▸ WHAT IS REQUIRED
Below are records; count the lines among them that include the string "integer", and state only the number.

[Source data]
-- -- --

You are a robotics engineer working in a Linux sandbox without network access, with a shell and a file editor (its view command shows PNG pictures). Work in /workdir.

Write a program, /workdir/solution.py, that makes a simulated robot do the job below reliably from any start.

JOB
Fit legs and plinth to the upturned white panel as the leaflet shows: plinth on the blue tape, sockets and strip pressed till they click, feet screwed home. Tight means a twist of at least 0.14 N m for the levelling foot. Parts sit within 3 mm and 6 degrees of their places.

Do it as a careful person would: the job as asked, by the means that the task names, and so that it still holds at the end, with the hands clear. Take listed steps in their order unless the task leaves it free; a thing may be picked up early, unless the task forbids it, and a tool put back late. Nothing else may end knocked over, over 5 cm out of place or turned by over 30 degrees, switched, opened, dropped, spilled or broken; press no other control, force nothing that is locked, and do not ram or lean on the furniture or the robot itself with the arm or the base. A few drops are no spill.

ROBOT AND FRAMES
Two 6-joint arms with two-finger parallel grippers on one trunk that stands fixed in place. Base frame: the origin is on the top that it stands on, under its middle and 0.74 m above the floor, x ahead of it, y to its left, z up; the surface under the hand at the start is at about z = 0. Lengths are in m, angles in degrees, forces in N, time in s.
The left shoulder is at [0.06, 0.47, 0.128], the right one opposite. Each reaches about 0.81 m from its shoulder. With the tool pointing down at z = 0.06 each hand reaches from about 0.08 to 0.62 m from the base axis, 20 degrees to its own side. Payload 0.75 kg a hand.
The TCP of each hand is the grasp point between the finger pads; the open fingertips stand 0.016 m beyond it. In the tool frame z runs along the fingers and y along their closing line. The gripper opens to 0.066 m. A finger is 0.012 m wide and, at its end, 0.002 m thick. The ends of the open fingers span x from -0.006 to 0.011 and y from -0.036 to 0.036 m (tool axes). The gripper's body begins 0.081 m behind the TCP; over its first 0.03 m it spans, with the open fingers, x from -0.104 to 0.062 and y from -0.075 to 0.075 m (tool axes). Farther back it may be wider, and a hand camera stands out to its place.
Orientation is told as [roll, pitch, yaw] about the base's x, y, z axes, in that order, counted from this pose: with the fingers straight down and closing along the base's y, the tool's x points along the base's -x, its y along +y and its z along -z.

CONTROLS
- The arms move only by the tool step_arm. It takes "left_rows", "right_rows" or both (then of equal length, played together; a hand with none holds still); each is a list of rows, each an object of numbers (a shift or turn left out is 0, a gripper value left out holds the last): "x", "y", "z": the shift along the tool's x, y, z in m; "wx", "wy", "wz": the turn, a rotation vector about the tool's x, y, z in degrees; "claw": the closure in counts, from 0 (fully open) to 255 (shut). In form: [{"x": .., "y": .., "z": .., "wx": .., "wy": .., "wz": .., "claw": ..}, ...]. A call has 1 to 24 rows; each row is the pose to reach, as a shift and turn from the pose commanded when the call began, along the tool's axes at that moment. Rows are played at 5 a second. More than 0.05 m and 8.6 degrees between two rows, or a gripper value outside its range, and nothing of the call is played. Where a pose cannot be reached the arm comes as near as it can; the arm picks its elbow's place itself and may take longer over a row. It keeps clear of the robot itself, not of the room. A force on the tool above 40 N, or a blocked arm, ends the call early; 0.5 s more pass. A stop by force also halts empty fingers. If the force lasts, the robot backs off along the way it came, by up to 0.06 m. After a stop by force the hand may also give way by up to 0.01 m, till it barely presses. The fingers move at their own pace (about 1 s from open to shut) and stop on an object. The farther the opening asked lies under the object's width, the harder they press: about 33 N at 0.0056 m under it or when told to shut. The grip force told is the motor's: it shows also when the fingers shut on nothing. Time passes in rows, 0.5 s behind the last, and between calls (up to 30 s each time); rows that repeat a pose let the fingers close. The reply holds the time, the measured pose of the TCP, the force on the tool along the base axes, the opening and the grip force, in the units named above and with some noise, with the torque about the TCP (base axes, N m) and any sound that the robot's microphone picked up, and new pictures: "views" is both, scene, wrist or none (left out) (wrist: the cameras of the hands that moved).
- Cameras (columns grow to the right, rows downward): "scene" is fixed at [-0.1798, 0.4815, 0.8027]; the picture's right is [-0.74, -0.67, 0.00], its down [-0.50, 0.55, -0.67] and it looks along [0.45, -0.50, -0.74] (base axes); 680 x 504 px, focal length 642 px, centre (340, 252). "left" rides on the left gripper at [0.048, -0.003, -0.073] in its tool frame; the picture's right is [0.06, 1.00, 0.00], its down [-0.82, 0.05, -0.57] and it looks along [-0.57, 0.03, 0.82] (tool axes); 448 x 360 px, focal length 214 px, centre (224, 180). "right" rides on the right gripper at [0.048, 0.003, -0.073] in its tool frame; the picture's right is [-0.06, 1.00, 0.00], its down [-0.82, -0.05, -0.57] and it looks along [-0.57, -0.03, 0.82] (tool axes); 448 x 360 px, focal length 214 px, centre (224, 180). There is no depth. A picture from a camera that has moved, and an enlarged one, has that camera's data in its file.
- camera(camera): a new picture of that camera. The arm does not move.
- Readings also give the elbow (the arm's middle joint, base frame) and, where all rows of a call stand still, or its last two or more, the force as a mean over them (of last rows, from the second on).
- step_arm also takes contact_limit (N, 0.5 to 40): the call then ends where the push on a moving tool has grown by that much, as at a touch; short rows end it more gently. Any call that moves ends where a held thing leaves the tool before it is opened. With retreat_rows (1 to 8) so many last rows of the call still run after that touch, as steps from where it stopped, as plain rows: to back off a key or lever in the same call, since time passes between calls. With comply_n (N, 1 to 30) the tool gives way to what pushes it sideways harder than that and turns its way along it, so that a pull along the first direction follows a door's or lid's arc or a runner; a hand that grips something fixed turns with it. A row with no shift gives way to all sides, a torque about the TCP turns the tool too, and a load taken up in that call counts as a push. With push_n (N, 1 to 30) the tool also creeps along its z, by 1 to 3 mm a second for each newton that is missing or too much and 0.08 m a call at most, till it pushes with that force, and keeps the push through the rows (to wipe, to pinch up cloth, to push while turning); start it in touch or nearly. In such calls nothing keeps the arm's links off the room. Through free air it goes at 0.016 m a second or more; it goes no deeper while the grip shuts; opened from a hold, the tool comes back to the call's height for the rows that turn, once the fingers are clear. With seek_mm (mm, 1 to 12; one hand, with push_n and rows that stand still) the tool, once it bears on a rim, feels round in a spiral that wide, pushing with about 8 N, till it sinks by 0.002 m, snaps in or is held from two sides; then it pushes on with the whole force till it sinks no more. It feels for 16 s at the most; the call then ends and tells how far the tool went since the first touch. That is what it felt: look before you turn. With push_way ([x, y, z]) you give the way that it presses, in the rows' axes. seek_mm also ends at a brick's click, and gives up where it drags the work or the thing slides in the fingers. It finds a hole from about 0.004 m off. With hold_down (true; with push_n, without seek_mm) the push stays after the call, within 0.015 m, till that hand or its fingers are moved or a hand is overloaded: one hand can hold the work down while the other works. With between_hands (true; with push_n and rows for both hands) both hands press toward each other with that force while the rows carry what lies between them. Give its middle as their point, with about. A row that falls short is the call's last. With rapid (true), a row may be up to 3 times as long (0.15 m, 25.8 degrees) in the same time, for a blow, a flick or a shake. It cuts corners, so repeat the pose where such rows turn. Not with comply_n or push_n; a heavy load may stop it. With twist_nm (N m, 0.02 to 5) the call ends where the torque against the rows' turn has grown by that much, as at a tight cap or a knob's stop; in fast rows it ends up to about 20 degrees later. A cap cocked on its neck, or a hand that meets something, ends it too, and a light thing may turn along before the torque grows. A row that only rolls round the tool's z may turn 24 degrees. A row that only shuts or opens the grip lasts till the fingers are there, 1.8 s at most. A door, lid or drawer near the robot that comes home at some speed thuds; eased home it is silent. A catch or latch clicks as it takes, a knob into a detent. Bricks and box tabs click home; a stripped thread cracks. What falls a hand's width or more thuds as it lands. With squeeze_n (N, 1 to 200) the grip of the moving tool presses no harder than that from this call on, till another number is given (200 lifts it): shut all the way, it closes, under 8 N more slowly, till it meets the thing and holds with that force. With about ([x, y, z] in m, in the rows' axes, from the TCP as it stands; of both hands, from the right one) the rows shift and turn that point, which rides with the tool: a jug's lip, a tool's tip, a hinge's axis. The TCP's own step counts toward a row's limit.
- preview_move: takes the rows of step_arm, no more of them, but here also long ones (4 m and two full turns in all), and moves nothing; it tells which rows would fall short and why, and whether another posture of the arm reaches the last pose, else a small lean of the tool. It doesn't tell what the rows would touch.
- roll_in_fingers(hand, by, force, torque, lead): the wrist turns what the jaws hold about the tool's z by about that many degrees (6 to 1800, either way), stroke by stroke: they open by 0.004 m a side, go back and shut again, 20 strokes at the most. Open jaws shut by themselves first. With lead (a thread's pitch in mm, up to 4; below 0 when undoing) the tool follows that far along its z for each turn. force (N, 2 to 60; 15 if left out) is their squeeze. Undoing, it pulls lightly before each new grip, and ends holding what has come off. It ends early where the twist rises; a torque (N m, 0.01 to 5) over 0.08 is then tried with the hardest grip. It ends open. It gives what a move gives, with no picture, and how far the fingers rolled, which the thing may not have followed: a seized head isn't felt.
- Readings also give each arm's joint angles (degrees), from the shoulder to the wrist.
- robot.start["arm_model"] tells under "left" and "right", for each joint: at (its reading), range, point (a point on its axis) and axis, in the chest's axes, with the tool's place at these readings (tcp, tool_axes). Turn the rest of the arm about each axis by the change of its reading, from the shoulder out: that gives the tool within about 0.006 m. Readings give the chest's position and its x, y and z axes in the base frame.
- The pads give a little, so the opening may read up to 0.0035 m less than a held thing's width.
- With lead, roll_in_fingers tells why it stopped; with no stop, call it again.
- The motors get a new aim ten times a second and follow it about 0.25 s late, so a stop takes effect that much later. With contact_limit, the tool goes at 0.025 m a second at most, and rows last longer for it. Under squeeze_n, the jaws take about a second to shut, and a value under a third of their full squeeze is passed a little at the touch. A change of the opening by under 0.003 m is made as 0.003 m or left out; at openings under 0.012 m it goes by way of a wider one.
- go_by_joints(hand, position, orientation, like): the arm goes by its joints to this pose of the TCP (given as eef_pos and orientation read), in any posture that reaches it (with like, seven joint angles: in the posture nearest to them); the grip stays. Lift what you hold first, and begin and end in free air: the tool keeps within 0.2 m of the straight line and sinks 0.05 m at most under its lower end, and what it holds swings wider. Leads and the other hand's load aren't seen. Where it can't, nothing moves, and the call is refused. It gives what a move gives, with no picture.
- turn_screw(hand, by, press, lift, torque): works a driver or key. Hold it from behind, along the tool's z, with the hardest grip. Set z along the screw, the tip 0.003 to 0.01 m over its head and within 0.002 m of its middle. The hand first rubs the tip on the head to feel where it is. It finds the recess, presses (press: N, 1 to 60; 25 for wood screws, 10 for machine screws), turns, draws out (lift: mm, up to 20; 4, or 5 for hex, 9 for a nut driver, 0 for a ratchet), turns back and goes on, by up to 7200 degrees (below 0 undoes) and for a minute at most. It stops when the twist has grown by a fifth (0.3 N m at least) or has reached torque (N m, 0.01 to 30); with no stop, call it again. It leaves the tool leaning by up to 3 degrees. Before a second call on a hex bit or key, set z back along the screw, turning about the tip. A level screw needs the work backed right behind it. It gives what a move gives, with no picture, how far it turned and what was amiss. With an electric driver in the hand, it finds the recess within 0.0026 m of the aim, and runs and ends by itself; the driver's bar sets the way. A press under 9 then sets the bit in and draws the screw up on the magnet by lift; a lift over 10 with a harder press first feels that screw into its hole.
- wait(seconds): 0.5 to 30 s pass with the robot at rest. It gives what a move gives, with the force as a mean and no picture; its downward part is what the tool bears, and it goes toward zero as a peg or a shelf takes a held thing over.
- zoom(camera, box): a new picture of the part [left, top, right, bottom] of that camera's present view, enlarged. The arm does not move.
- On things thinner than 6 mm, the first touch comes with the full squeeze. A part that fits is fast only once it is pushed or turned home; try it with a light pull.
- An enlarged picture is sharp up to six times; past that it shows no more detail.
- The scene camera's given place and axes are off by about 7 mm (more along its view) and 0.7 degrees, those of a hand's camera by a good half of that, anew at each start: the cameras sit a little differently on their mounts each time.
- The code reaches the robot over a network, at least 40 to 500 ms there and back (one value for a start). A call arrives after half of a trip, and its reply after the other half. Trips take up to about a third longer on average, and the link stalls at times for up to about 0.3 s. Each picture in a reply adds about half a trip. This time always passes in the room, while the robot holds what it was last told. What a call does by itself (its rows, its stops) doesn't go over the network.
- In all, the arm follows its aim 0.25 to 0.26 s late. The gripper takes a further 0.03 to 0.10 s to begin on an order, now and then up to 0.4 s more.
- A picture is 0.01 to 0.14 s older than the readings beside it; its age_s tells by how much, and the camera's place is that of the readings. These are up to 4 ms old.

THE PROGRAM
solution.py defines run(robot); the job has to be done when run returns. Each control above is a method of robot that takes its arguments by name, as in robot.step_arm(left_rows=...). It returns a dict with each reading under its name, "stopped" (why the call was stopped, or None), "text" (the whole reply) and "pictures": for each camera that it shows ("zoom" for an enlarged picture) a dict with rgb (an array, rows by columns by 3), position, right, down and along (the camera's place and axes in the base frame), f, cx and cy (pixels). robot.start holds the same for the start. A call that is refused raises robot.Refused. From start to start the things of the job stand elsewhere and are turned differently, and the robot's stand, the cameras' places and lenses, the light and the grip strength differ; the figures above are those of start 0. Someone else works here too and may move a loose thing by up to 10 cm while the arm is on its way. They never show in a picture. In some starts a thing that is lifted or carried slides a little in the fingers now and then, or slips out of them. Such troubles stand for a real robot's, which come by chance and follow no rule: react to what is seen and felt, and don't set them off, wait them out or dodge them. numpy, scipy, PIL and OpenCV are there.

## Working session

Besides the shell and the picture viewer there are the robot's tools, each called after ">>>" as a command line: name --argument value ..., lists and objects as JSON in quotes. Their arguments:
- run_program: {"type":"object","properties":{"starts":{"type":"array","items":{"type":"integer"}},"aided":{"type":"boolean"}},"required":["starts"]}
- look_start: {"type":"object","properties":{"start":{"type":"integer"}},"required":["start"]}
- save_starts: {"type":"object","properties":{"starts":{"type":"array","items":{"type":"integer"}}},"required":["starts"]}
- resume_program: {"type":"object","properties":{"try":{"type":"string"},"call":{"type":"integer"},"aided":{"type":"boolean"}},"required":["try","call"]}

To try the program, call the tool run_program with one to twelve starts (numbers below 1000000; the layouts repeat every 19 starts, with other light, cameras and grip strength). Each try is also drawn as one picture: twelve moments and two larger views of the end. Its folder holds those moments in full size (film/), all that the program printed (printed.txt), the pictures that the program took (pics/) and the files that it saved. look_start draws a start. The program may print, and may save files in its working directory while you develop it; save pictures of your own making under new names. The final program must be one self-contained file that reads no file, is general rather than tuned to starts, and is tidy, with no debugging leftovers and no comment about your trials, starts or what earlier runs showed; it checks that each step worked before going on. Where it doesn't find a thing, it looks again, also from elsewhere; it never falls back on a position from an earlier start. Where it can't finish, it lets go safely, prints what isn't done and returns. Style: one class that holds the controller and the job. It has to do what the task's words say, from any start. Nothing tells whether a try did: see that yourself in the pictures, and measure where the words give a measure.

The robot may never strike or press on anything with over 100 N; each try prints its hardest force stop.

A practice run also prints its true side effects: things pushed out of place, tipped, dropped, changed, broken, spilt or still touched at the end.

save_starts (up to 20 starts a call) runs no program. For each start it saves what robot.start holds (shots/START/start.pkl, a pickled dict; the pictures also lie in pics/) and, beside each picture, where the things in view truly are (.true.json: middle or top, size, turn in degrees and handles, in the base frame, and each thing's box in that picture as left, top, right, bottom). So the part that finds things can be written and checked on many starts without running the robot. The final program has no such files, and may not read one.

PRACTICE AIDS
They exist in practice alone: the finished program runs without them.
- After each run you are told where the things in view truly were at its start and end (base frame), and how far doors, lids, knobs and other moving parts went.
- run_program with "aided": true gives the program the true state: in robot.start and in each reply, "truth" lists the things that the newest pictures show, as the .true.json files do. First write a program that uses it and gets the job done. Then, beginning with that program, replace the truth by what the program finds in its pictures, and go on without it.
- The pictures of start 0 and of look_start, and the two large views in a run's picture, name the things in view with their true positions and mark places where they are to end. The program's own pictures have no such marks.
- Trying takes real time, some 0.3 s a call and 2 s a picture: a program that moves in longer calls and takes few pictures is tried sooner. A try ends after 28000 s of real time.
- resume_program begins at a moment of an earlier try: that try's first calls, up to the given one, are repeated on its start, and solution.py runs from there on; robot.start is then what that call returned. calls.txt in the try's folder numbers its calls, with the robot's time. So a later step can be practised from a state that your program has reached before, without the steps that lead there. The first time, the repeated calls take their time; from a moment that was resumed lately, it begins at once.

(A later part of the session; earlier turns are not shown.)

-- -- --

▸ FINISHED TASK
4